接下来的一切像是蒙着纱隔着雾,灰败黯淡,可笑的像是个怪诞的戏法。命运强迫她走完麻木的剩余时间。
拉布到死都紧紧的保护着她。她一边掉眼泪一边死死盯着他那灰色漂亮的眼睛缓慢失去光泽,那张没有表情却充满可爱小动作的脸渐渐僵硬。在拉布彻底没有动静后,怪狼将他们分开,不顾她的挣扎和因为愤怒悲伤又可以使用的魔咒,咬了她,将她变成他们中的一员。
她的愤怒、悲伤、痛苦和回忆起两人时光的快乐都被强硬的掠夺了。克莱尔的长发不再有光泽,皮肤灰暗,摇摇晃晃的跟随怪狼们朝某个方向前进。

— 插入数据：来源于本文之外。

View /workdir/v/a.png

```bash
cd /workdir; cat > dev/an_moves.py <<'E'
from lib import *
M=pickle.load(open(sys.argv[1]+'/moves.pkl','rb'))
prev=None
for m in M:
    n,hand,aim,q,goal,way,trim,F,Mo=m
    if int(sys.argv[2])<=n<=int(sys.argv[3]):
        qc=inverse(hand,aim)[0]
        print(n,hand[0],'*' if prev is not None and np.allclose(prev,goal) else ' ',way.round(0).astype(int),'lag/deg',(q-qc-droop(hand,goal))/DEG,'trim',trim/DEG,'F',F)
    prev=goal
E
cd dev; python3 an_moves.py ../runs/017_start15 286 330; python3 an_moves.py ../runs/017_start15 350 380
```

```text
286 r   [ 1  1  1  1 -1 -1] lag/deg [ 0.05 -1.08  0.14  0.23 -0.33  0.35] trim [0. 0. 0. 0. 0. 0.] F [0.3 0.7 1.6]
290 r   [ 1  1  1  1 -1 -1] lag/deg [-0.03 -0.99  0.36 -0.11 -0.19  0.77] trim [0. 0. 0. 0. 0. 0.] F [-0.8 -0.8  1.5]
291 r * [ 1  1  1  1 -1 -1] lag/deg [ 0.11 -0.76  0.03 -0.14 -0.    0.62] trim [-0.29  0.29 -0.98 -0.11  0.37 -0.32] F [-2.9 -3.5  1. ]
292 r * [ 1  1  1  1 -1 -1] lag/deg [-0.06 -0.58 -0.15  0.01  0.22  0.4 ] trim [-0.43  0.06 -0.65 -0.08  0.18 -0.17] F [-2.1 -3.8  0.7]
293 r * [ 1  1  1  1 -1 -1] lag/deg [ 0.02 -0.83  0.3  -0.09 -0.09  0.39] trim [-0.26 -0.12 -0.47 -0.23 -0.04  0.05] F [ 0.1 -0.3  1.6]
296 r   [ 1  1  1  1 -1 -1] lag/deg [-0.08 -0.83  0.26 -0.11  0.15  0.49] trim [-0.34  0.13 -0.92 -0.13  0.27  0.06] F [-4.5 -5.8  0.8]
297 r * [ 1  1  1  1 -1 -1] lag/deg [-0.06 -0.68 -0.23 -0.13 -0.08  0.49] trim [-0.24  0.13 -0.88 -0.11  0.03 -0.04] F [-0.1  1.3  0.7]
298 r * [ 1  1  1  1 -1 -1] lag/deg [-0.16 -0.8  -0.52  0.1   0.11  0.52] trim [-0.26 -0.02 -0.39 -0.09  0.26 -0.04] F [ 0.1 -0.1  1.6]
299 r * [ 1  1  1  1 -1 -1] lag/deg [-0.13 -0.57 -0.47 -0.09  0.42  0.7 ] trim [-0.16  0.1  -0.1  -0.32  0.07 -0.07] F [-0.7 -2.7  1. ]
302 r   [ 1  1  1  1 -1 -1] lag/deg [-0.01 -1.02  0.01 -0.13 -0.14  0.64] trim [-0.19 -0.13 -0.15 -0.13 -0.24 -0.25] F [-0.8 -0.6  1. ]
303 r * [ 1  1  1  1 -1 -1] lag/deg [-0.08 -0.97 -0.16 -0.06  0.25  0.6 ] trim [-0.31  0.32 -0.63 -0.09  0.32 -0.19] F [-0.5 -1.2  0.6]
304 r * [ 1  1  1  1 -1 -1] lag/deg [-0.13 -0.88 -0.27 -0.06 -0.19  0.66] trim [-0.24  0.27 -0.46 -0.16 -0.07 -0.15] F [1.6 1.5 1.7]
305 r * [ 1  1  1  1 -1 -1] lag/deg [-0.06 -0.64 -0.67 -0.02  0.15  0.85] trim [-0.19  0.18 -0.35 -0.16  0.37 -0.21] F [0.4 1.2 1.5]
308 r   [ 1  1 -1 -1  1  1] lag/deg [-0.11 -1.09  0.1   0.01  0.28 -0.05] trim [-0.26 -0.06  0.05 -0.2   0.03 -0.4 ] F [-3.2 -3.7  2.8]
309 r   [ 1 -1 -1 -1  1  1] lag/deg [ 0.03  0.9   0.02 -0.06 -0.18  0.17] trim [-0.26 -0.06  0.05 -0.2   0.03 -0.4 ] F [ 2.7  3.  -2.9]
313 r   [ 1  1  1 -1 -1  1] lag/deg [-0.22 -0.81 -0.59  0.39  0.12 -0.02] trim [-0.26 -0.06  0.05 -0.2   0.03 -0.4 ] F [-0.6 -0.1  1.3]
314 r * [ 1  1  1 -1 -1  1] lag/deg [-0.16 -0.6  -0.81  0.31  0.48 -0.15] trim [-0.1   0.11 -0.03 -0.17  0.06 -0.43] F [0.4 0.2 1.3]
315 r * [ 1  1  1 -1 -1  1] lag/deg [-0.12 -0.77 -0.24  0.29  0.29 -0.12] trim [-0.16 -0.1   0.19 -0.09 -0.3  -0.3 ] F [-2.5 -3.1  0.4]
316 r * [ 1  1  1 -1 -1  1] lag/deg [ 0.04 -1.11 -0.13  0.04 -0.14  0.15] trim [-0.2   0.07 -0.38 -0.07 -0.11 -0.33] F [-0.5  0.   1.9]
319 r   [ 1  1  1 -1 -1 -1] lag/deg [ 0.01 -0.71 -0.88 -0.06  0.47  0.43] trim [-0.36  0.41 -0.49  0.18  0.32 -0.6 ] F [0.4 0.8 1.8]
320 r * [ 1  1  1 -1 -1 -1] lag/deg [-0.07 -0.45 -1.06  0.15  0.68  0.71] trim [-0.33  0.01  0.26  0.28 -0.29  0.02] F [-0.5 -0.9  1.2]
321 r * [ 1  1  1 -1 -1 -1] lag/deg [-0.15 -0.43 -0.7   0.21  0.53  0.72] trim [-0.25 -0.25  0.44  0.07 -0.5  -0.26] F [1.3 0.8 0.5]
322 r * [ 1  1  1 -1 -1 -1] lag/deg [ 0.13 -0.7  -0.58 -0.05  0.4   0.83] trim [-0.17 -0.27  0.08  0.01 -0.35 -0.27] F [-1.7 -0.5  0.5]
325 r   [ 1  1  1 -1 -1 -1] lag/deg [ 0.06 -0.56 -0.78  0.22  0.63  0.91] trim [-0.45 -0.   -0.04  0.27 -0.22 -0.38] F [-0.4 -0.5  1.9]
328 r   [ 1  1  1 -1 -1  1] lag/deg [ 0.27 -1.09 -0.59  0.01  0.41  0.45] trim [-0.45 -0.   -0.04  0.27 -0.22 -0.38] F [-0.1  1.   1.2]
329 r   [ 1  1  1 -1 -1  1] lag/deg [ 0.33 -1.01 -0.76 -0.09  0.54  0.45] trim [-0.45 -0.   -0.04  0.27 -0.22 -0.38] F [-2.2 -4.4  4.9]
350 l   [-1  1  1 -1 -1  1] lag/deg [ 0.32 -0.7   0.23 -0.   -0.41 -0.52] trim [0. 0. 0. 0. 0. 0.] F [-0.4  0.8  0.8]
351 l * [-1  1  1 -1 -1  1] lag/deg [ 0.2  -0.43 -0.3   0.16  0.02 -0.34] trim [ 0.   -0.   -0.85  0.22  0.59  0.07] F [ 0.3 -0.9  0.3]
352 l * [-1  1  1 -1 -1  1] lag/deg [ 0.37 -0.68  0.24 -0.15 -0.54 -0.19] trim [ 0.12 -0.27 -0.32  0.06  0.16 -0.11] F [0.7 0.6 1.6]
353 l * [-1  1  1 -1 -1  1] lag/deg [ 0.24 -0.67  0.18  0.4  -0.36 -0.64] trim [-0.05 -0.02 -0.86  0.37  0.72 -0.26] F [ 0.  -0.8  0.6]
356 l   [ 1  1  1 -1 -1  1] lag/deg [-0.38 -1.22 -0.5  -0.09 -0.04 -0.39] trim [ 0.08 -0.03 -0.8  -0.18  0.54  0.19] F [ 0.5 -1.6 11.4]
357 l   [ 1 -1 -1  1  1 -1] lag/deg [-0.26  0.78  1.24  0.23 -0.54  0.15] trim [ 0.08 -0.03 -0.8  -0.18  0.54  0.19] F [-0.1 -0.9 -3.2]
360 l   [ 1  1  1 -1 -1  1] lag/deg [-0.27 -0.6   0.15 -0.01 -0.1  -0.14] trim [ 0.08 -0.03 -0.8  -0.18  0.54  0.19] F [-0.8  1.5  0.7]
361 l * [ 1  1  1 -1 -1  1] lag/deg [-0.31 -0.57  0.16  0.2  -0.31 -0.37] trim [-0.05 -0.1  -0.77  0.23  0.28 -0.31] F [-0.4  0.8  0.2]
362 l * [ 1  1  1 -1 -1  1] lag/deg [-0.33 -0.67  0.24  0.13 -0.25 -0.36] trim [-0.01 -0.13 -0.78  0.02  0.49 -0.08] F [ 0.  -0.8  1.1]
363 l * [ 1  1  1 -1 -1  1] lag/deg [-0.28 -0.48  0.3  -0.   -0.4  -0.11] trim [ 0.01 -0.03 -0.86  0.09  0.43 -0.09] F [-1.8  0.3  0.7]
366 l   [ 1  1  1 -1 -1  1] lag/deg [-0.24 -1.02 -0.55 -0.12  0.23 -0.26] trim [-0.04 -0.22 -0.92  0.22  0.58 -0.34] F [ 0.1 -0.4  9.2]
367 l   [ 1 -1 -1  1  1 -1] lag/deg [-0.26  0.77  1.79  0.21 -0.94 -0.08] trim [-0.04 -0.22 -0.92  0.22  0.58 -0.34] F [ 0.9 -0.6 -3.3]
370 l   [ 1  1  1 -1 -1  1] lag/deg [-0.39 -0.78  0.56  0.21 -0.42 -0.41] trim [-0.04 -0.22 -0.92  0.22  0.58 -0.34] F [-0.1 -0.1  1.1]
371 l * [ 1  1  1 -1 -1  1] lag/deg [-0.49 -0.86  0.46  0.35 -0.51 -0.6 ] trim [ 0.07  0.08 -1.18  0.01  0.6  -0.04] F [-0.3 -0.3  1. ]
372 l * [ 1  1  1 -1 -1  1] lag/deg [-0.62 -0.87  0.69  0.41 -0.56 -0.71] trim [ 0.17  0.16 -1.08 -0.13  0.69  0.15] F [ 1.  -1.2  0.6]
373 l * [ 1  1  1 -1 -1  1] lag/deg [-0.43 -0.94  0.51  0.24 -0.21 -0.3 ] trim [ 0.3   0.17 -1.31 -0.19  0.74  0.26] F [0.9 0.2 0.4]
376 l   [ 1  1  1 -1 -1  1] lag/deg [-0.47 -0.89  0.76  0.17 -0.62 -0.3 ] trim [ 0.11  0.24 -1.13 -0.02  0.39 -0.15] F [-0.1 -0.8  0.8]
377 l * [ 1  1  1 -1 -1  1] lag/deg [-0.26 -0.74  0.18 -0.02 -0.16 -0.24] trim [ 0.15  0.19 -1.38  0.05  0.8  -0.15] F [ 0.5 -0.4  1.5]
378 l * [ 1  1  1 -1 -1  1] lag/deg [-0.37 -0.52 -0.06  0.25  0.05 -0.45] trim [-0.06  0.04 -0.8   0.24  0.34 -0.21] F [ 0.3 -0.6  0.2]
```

在那里,她见到这场悲剧的开始。那是个同样灰暗的怪物,人类成年男子的模样,身上的死气浓郁到令人作呕。是它先潜入狼群,将落单的狼咬伤,变成和它一样的怪物,再由怪狼去咬下一个受害者……一传十,十传百。等头狼发现,已无可挽回。
她跟随这群怪物游荡了很久。不会感到疼痛、不会感到疲劳。如果不是突然出现的白胡子老爷爷,她还要继续永无尽头的游荡下去,直到记忆衰败,灵魂枯萎。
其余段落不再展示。